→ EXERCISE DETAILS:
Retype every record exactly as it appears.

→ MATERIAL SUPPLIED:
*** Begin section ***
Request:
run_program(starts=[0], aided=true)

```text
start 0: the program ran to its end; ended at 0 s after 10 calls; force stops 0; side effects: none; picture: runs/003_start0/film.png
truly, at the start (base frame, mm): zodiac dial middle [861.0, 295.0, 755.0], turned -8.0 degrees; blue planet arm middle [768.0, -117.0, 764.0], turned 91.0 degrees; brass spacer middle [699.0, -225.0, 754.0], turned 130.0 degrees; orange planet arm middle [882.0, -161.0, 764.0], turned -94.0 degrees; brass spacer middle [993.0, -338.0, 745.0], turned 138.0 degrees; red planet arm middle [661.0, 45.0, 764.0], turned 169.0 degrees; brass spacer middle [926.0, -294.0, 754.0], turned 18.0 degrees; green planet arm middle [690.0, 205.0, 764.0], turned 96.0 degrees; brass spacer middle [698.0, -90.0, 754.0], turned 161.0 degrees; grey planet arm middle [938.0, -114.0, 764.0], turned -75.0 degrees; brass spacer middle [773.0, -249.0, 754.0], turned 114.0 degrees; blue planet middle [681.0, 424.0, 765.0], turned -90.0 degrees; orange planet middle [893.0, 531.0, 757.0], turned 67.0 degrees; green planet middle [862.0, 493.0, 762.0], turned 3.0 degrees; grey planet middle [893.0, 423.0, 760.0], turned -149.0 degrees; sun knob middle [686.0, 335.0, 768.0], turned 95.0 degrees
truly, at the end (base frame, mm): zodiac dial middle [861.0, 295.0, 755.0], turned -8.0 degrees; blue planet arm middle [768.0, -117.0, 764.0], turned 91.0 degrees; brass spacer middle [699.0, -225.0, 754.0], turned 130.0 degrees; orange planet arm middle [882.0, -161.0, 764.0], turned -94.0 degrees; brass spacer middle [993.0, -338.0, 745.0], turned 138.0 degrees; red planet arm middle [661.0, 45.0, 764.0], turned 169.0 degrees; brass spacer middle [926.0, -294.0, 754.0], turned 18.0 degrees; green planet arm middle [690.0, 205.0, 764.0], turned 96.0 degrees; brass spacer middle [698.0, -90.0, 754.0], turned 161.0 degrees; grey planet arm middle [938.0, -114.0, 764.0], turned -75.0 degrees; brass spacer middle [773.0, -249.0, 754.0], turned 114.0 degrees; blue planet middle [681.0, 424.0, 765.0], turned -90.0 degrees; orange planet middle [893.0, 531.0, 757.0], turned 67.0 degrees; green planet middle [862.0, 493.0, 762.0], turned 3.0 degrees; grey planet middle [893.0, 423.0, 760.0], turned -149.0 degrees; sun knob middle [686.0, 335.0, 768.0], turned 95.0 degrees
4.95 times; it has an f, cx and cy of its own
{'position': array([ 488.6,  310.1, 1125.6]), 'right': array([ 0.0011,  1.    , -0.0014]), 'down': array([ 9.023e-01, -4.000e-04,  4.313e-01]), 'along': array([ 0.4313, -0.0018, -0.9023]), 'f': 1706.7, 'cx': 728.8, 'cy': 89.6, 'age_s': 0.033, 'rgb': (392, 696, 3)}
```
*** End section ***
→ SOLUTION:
Request:
run_program(starts=[0], aided=true)

```text
start 0: the program ran to its end; ended at 0 s after 10 calls; force stops 0; side effects: none; picture: runs/003_start0/film.png
truly, at the start (base frame, mm): zodiac dial middle [861.0, 295.0, 755.0], turned -8.0 degrees; blue planet arm middle [768.0, -117.0, 764.0], turned 91.0 degrees; brass spacer middle [699.0, -225.0, 754.0], turned 130.0 degrees; orange planet arm middle [882.0, -161.0, 764.0], turned -94.0 degrees; brass spacer middle [993.0, -338.0, 745.0], turned 138.0 degrees; red planet arm middle [661.0, 45.0, 764.0], turned 169.0 degrees; brass spacer middle [926.0, -294.0, 754.0], turned 18.0 degrees; green planet arm middle [690.0, 205.0, 764.0], turned 96.0 degrees; brass spacer middle [698.0, -90.0, 754.0], turned 161.0 degrees; grey planet arm middle [938.0, -114.0, 764.0], turned -75.0 degrees; brass spacer middle [773.0, -249.0, 754.0], turned 114.0 degrees; blue planet middle [681.0, 424.0, 765.0], turned -90.0 degrees; orange planet middle [893.0, 531.0, 757.0], turned 67.0 degrees; green planet middle [862.0, 493.0, 762.0], turned 3.0 degrees; grey planet middle [893.0, 423.0, 760.0], turned -149.0 degrees; sun knob middle [686.0, 335.0, 768.0], turned 95.0 degrees
truly, at the end (base frame, mm): zodiac dial middle [861.0, 295.0, 755.0], turned -8.0 degrees; blue planet arm middle [768.0, -117.0, 764.0], turned 91.0 degrees; brass spacer middle [699.0, -225.0, 754.0], turned 130.0 degrees; orange planet arm middle [882.0, -161.0, 764.0], turned -94.0 degrees; brass spacer middle [993.0, -338.0, 745.0], turned 138.0 degrees; red planet arm middle [661.0, 45.0, 764.0], turned 169.0 degrees; brass spacer middle [926.0, -294.0, 754.0], turned 18.0 degrees; green planet arm middle [690.0, 205.0, 764.0], turned 96.0 degrees; brass spacer middle [698.0, -90.0, 754.0], turned 161.0 degrees; grey planet arm middle [938.0, -114.0, 764.0], turned -75.0 degrees; brass spacer middle [773.0, -249.0, 754.0], turned 114.0 degrees; blue planet middle [681.0, 424.0, 765.0], turned -90.0 degrees; orange planet middle [893.0, 531.0, 757.0], turned 67.0 degrees; green planet middle [862.0, 493.0, 762.0], turned 3.0 degrees; grey planet middle [893.0, 423.0, 760.0], turned -149.0 degrees; sun knob middle [686.0, 335.0, 768.0], turned 95.0 degrees
4.95 times; it has an f, cx and cy of its own
{'position': array([ 488.6,  310.1, 1125.6]), 'right': array([ 0.0011,  1.    , -0.0014]), 'down': array([ 9.023e-01, -4.000e-04,  4.313e-01]), 'along': array([ 0.4313, -0.0018, -0.9023]), 'f': 1706.7, 'cx': 728.8, 'cy': 89.6, 'age_s': 0.033, 'rgb': (392, 696, 3)}
```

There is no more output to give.